FL Insider Form 4: DSUs/RSUs Converted at $24 Per Share in DICK'S Merger
Rhea-AI Filing Summary
Ulice Payne Jr., a Foot Locker director, reported changes in his Foot Locker (FL) holdings related to a merger with DICK'S Sporting Goods. On 09/08/2025 the Issuer became a wholly owned subsidiary of DICK'S pursuant to a Merger Agreement dated 05/15/2025. At the Effective Time, outstanding deferred stock units (DSUs) were cancelled and converted into the right to receive $24.00 per share equivalent, and time-based restricted stock units (RSUs) held by non-employee directors were cancelled and converted into the right to receive $24.00 per share equivalent. Each outstanding Foot Locker common share was converted into either $24.00 in cash or 0.1168 shares of DICK'S common stock at the holder's election, with fractional shares paid in cash.

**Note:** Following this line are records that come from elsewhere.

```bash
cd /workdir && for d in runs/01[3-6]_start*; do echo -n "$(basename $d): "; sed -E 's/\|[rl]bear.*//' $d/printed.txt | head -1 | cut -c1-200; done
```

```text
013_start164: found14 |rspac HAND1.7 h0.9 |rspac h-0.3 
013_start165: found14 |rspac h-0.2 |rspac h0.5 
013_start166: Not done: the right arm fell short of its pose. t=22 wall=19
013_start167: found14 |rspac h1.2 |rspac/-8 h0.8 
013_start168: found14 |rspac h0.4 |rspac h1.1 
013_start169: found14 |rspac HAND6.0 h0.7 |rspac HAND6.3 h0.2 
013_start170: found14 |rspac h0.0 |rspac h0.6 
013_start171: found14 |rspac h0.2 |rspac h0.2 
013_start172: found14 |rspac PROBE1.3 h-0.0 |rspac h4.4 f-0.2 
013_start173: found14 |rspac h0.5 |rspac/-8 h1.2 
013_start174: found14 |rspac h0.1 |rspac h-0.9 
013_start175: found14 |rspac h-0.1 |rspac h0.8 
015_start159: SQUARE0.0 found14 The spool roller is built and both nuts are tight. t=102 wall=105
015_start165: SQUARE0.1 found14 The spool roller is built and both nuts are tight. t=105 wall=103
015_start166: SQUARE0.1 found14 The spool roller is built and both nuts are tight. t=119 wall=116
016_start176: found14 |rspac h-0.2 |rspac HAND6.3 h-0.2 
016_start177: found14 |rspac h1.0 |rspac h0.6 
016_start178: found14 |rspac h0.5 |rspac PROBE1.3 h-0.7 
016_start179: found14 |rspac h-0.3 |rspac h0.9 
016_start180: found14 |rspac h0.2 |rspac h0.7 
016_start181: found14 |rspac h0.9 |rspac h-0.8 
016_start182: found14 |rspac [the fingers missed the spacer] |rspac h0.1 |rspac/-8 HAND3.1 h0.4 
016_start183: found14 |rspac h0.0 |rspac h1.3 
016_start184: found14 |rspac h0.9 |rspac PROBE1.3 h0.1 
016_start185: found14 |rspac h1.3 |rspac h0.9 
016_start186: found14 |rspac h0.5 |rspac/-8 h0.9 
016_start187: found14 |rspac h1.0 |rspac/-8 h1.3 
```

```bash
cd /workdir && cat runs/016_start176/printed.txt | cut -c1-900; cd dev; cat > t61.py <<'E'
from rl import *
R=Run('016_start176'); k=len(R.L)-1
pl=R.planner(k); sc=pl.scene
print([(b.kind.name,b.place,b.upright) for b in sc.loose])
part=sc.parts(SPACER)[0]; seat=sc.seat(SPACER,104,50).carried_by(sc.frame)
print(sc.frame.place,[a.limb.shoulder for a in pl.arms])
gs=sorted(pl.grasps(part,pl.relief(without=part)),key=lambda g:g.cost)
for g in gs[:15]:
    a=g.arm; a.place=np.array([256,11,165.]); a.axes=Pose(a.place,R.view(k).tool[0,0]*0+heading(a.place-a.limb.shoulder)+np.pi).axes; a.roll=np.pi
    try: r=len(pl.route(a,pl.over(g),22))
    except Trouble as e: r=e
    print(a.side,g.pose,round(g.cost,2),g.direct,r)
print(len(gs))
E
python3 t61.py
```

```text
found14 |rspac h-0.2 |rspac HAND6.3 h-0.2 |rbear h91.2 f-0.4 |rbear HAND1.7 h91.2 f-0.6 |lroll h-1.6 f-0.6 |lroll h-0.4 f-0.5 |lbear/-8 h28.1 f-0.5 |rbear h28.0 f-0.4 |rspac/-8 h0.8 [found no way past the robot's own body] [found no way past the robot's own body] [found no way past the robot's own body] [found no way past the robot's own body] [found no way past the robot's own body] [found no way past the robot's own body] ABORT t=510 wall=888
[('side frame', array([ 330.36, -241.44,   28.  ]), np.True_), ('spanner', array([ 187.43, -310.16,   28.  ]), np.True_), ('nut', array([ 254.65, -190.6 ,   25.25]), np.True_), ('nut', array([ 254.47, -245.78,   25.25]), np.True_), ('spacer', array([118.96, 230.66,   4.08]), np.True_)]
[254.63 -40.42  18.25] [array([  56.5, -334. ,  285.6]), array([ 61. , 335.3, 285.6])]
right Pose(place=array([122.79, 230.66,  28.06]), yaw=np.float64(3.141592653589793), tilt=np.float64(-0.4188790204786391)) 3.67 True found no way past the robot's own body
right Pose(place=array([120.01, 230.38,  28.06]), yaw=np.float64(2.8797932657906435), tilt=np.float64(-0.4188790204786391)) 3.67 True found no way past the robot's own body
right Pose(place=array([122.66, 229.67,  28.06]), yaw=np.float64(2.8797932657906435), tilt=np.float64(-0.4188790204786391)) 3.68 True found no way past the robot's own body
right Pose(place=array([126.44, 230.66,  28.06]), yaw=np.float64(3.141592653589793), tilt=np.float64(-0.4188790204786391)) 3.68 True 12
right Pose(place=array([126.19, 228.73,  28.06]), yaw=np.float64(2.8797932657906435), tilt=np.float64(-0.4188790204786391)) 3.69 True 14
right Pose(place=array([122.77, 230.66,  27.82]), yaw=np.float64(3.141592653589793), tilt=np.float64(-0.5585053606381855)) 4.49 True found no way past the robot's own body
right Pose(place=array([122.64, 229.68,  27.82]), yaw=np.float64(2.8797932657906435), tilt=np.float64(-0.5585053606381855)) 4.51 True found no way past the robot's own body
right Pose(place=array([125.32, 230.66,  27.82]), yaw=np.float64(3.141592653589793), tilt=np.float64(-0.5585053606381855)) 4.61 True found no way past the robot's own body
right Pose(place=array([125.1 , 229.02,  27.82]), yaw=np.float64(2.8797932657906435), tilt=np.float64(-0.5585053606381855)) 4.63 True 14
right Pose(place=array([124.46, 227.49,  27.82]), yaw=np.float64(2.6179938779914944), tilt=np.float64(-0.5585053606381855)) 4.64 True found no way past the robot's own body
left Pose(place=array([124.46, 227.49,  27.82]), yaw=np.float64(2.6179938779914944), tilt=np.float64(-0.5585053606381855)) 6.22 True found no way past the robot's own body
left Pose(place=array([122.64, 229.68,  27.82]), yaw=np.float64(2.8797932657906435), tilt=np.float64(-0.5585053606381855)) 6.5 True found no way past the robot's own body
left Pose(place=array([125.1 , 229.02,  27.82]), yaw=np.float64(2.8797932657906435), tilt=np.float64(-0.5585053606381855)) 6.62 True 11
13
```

The Form 4 shows dispositions reflecting those conversions and related cancellations.
Positive
- Merger completed making Foot Locker a wholly owned subsidiary of DICK'S Sporting Goods, providing a definitive transaction outcome
- Fixed cash consideration of $24.00 per share for holders electing cash provides clear, immediate value
- Stock election available at an exchange ratio of 0.1168 DICK'S shares per Foot Locker share, allowing continued equity exposure
Negative
- Director's Foot Locker equity awards (DSUs and RSUs) were cancelled and converted into cash rights, removing those legacy equity interests
- Reporting person’s common stock position was reduced to zero following the conversion/dispositions reported on the Form 4
Insights
TL;DR: A completed acquisition converted Foot Locker equity into $24.00 cash or DICK'S stock at 0.1168 share ratio, materially changing insider holdings.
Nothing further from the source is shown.